Reimagining reimagined – a review of Justin Welby’s ‘Reimagining Britain’

Apr 4, 2018 by

By Martin Davie.

[…] Contrary to what is said in the blurb on the back cover of the book, the Archbishop is not offering ‘a radical vision for 21st century Britain.’ If all that he proposes came to pass, British society would not actually change that much. What he is offering is a modest proposal for the development of existing British society and government policy along lines that have also been put forward by a large number of other writers on this topic.

What is helpful about the Archbishop’s proposal is that he identifies a number of key issues which anyone concerned with the development of British society needs to bear in mind.
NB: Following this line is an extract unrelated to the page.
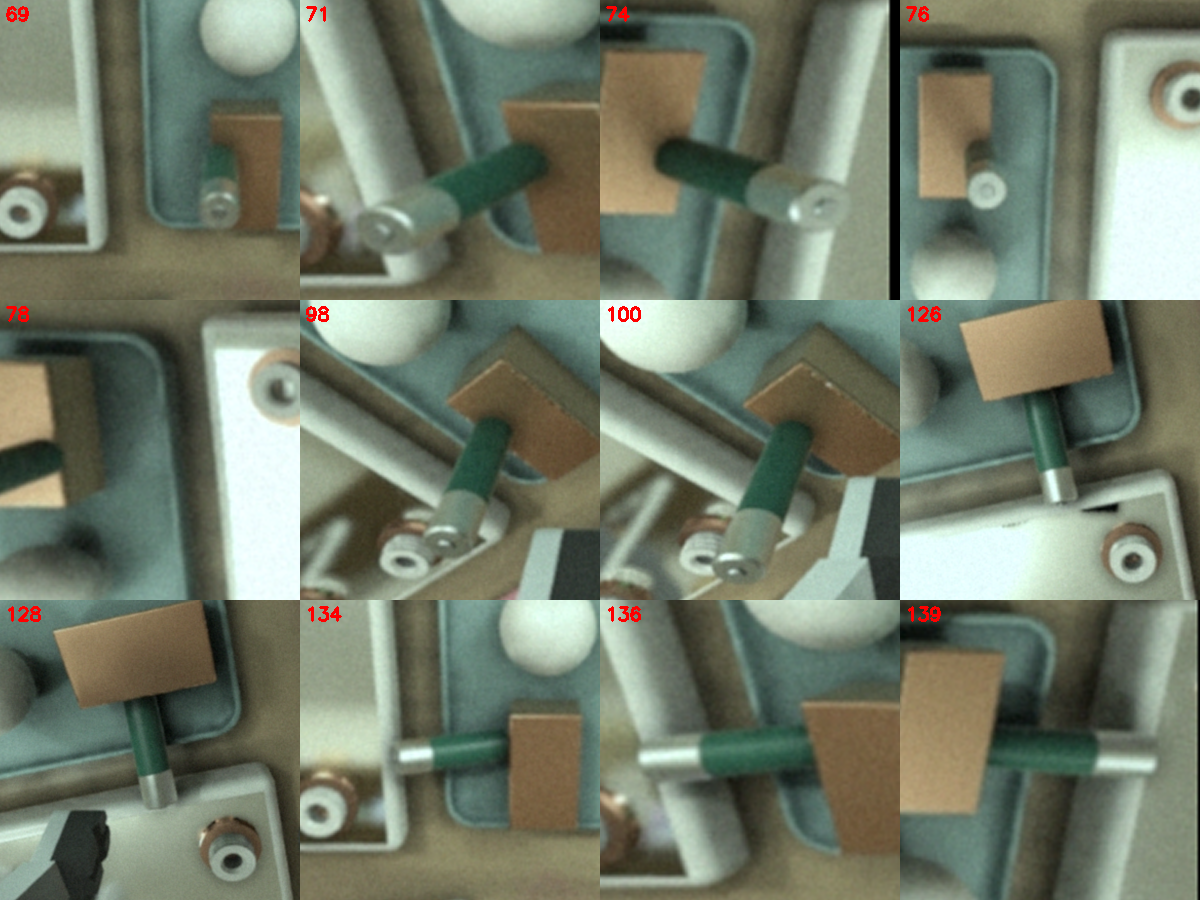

  • Practices must reflect values and virtues.
  • In order to flourish Britain needs to be a society marked by the practice of love and by the values of community, courage and stability.
  • There need to be Intermediate institutions (including households and religious groups) that exist between the individual and the state.
  • Families, education, health, housing, and economics and finance are the basic building blocks of British society and problems in these five areas need to be addressed.
  • Britain needs to express its values in relation to immigration and integration, foreign policy and climate change.
  • It is important that churches and other religious groups should be given the freedom to challenge a liberal hegemony and be encouraged to bless society through their activities…

…Where the book is unhelpful is that there are a number of very important issues that it does not address at all.

For example, while the book address the issue of pay differentials it says nothing at all about the fact that there are many people in this country who lack sufficient income to feed themselves and their families. It says nothing about the problem of the chronic shortage of affordable rental accommodation. It says nothing the growing problems of pornography, or modern day slavery. It says nothing about what would constitute a reasonable level of immigration into this country and how we should decide what categories of people should be admitted. It talks about our responsibility for those as yet unborn in the context of climate change and yet is totally silent about abortion. Most importantly of all from a Christian perspective, the book does not address the problem of the predominantly secular nature of contemporary British society…

….Archbishop Welby is right to say that we need to reimagine Britain, but our imagining needs to be more Christian and more radical than the vision he puts forward.